In a fashion similar to dairy, meat producers are taking up labeling and standards of identity as their primary defense. At the urging of the National Cattlemen’s Beef Association, seven states have adopted or are considering a ban on marketing plant-based foods as “meat”, with several states preemptively defining lab-grown meat out of existence.

The strategy betrays a patent misunderstanding of what’s driving plant-based meat sales: The simple availability of a food that allows consumers to make what they perceive to be a healthier, more ethical choice without sacrificing taste. That perception is driven by one-sided reporting and advocacy from trade groups such as the Good Food Institute (which is, incidentally, headed by an ex-VP of PETA).

Yet here, too, the plant-based options have an Achilles heel. Their heavily processed, lengthy ingredient list is out-of-step with consumer demand for whole, natural products.

Soy protein is often the favored ingredient for plant-based meat manufacturers attempting to mimic the texture of meat. However, the extrusion process through which the protein is separated from oil involves heavy processing with industrial chemicals. The final products are also very often high in salt, added sugars, and flavoring in order to make them palatable. When you consider that 69 percent of consumers prefer their food be free from artificial ingredients, plant-based foods have a clear weakness.

Right now, plant-based meat products are benefitting from an undeserved health halo. The meat industry should be broadly focused on presenting their products as value-added while marketing specifically to fake meat’s failures. For example, leading pork producers have worked to reduce the number of ingredients in their sausages and bacon–given current consumer trends, that asset should be highlighted against the lengthy ingredient list of a Beyond Sausage or Beyond Burger.

This failure to focus on countering the false health halo is one reason that will lead to a decline hitting the meat industry.
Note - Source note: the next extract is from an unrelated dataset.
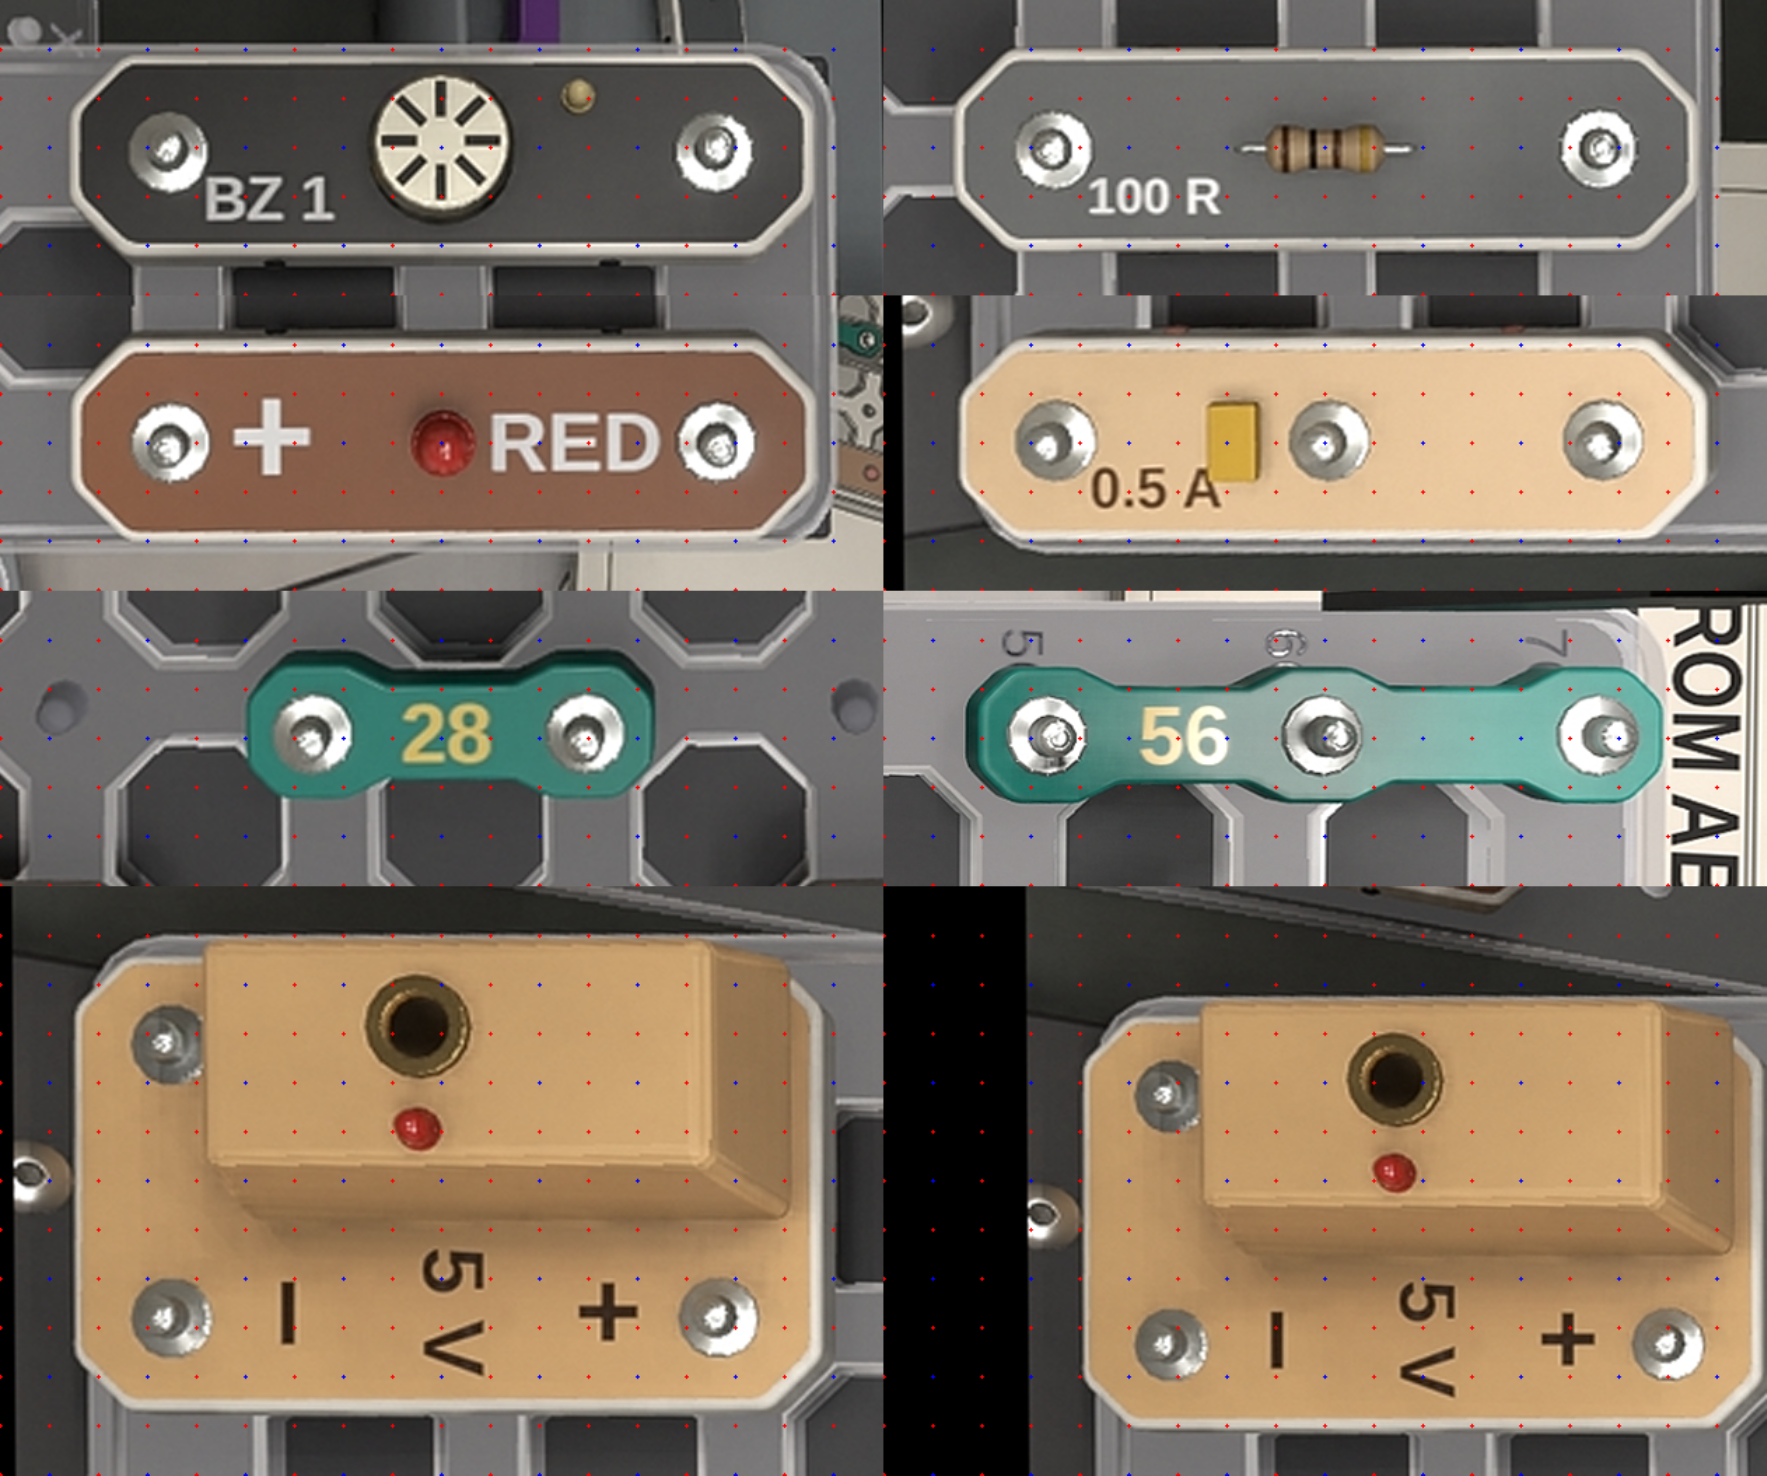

Consider that plant-based food sales are up 13 to 19 percent in every U.S. census region, with the Southeast leading the pack.

If meat continues down the path traveled by dairy, the next chapter will be hard to swallow: Widespread closure of cattle farms, hog farms, and poultry farms, consolidation, and the ultimate loss of jobs and livelihoods for those working in animal agriculture. That’s not a future anyone should aspire to. And sadly it could easily be prevented.